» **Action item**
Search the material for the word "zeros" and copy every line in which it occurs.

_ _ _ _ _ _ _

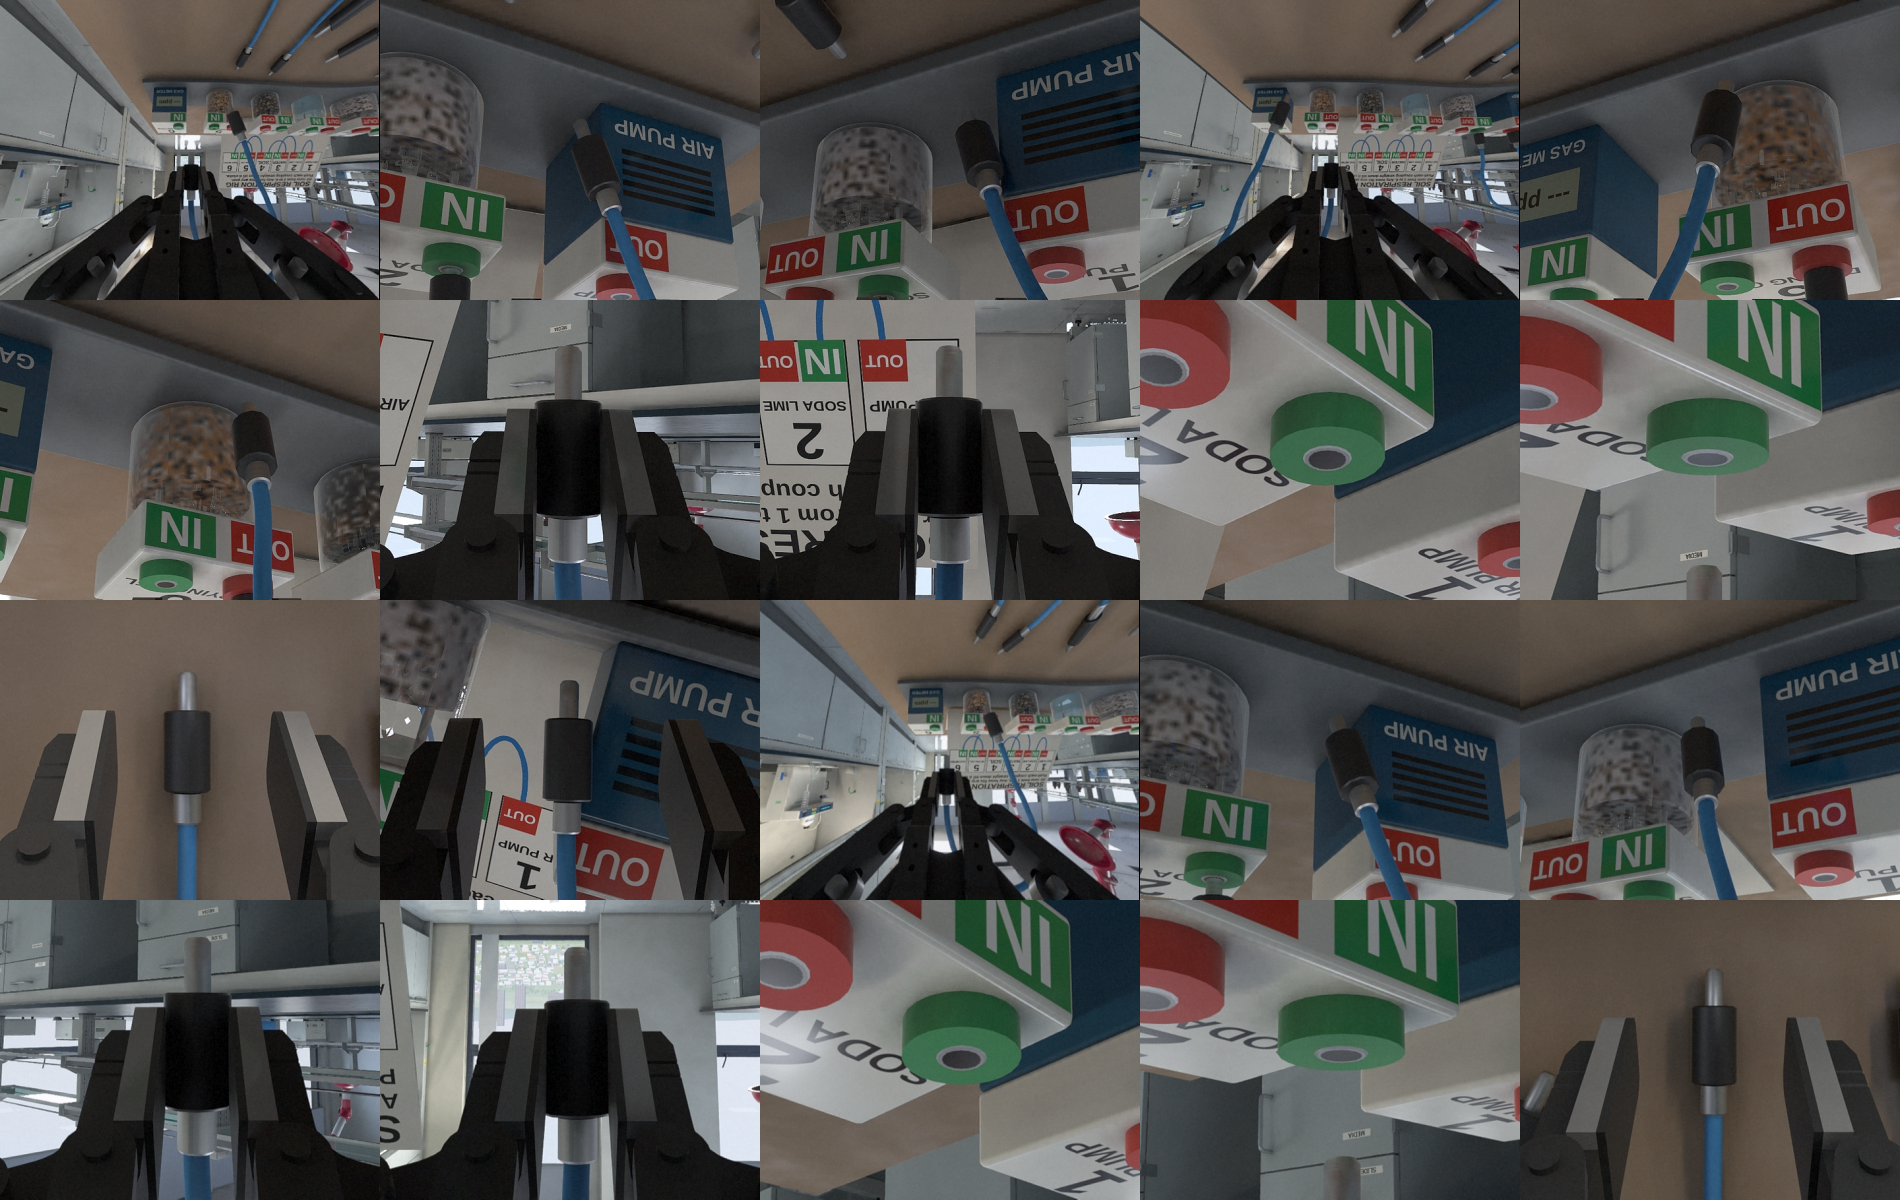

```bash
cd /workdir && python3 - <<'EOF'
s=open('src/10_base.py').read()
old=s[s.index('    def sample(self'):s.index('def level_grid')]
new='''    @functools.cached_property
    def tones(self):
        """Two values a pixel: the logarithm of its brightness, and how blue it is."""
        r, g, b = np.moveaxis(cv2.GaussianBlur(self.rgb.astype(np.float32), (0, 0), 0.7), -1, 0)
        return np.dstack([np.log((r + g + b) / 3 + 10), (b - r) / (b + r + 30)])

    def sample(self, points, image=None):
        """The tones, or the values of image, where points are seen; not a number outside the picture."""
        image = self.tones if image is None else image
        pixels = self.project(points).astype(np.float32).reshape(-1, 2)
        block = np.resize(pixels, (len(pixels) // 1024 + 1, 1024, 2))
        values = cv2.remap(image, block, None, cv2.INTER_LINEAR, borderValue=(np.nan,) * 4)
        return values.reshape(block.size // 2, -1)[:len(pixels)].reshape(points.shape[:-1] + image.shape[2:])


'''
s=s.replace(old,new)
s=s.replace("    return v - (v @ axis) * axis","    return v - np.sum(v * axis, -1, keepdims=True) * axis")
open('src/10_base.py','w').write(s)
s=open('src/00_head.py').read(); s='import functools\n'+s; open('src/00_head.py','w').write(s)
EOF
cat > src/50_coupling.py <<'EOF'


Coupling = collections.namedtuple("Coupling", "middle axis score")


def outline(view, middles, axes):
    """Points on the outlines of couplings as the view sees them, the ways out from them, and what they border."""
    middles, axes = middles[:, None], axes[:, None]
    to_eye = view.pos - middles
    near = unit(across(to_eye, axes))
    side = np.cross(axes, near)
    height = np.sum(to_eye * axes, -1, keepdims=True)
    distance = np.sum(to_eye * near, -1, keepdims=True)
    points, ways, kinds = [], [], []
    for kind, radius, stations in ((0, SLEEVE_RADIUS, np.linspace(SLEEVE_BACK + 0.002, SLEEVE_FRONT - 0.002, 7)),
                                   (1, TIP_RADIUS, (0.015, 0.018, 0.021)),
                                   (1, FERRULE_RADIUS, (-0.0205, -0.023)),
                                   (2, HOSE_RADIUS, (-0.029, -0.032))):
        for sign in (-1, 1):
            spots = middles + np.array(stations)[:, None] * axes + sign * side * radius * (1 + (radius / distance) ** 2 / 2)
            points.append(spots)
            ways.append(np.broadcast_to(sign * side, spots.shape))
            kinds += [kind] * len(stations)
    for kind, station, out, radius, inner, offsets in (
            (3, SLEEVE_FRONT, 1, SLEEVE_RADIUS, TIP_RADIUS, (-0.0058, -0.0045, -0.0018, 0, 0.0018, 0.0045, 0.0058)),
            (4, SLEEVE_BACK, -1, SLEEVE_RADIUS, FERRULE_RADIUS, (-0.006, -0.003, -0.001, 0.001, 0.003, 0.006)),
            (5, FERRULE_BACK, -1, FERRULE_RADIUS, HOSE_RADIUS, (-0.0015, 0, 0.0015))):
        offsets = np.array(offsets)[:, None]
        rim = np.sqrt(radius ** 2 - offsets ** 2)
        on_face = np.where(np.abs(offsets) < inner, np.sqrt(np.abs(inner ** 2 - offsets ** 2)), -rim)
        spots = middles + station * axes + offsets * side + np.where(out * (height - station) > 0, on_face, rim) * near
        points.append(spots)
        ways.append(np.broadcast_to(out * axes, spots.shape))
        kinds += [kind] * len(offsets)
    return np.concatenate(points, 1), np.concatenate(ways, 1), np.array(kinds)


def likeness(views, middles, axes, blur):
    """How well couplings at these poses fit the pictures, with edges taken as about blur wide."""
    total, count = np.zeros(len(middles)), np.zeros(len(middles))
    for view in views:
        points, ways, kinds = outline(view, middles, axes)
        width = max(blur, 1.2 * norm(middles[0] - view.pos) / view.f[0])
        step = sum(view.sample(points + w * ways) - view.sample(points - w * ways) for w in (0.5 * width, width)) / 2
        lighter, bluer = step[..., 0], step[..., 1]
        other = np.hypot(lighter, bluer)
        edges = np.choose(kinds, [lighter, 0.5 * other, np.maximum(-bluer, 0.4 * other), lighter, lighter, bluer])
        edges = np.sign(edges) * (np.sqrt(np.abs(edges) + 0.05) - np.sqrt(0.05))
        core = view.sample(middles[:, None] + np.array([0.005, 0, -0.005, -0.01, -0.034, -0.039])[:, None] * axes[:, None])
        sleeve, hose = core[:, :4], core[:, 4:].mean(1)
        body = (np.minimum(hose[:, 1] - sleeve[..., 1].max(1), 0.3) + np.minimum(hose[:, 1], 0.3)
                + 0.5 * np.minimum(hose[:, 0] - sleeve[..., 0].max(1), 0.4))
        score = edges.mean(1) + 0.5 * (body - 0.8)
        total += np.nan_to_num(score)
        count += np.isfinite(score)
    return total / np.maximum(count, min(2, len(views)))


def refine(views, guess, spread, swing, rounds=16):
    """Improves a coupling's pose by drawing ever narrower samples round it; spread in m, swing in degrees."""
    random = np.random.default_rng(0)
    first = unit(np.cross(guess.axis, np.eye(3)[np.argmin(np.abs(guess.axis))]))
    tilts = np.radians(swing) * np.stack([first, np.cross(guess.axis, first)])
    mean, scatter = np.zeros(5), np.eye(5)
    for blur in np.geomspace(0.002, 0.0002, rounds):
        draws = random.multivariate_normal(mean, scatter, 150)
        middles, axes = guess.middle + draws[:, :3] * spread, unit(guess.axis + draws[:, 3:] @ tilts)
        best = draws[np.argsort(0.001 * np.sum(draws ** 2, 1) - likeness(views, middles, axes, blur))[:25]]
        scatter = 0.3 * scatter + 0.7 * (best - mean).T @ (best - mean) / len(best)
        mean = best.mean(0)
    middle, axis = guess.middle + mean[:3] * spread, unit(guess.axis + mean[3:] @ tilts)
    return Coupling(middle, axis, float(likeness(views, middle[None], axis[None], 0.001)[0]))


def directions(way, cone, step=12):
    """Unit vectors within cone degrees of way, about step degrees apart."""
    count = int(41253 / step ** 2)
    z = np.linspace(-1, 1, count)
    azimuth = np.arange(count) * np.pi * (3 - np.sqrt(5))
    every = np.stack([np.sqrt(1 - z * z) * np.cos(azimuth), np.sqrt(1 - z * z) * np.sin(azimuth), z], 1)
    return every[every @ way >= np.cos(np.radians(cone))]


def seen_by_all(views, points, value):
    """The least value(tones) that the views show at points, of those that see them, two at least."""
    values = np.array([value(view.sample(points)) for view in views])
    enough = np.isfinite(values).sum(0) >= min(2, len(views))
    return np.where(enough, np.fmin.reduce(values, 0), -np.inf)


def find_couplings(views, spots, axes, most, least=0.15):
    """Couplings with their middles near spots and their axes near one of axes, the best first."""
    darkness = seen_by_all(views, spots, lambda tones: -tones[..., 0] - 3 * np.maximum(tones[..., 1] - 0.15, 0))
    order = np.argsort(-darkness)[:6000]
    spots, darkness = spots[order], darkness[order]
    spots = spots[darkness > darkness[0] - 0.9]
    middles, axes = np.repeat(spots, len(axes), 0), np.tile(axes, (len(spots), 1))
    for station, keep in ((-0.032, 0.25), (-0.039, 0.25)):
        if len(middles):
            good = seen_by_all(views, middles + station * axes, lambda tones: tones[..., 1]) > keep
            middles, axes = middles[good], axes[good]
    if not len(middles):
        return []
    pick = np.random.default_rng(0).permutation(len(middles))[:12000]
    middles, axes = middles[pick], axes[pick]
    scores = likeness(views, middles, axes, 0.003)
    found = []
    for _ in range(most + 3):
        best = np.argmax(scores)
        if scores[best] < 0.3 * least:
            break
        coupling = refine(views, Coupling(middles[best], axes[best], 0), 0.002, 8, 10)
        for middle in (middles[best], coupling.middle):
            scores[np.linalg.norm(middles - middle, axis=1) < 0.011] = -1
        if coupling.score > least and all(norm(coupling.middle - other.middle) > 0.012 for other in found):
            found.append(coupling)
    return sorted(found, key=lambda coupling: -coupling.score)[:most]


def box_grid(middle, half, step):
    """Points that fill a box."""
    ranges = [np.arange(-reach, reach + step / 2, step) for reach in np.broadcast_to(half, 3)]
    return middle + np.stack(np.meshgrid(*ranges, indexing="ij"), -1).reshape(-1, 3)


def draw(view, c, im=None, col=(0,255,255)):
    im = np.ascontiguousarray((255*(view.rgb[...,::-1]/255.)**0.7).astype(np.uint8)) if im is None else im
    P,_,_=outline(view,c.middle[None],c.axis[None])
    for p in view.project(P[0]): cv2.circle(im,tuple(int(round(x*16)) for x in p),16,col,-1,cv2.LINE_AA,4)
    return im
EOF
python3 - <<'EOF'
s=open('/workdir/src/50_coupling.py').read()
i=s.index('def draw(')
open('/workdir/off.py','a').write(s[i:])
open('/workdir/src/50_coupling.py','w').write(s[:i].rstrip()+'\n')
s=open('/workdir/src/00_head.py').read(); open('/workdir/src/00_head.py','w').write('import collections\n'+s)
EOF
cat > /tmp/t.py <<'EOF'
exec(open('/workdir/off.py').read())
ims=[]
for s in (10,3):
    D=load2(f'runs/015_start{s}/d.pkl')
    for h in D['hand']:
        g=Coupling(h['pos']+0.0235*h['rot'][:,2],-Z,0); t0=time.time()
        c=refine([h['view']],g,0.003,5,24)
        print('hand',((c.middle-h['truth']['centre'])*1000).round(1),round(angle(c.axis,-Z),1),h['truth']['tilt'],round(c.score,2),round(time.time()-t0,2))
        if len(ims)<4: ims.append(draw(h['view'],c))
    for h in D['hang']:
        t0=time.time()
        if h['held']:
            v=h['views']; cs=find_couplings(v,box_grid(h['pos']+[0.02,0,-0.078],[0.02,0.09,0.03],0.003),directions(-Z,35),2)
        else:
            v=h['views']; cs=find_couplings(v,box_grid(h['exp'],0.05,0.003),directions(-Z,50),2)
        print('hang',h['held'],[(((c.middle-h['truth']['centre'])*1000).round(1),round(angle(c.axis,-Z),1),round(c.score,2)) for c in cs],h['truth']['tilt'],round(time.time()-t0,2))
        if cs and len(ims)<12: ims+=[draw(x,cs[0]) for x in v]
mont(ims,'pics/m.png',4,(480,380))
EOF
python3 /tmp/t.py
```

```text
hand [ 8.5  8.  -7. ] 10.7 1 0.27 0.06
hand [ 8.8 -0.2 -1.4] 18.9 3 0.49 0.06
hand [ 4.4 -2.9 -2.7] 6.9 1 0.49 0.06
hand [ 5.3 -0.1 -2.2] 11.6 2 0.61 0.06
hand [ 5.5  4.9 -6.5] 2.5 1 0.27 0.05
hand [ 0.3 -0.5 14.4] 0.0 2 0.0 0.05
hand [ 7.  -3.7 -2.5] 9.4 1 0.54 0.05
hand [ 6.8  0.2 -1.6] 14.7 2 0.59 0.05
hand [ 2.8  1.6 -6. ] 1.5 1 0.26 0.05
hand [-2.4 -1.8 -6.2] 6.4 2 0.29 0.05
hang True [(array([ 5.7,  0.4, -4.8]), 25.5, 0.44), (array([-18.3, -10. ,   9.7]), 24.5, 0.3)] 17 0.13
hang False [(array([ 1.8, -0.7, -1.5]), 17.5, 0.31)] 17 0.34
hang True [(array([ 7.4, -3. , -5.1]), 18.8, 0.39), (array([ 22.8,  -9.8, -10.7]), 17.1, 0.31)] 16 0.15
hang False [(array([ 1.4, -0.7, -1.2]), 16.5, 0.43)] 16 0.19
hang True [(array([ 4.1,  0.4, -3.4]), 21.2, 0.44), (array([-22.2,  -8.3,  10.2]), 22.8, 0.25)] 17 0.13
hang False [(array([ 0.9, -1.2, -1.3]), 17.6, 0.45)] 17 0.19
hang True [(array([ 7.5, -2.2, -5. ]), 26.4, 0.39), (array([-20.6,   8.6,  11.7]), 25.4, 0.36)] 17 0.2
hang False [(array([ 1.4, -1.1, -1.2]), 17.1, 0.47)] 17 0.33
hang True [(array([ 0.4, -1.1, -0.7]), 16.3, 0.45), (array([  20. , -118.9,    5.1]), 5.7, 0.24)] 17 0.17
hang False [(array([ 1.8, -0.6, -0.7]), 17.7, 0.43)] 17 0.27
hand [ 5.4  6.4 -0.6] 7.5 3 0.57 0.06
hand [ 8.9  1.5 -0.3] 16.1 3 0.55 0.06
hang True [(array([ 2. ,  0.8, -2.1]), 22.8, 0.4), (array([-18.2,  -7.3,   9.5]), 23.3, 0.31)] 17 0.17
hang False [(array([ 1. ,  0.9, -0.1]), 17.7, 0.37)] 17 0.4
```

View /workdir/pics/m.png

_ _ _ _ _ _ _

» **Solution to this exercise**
    total, count = np.zeros(len(middles)), np.zeros(len(middles))
    mean, scatter = np.zeros(5), np.eye(5)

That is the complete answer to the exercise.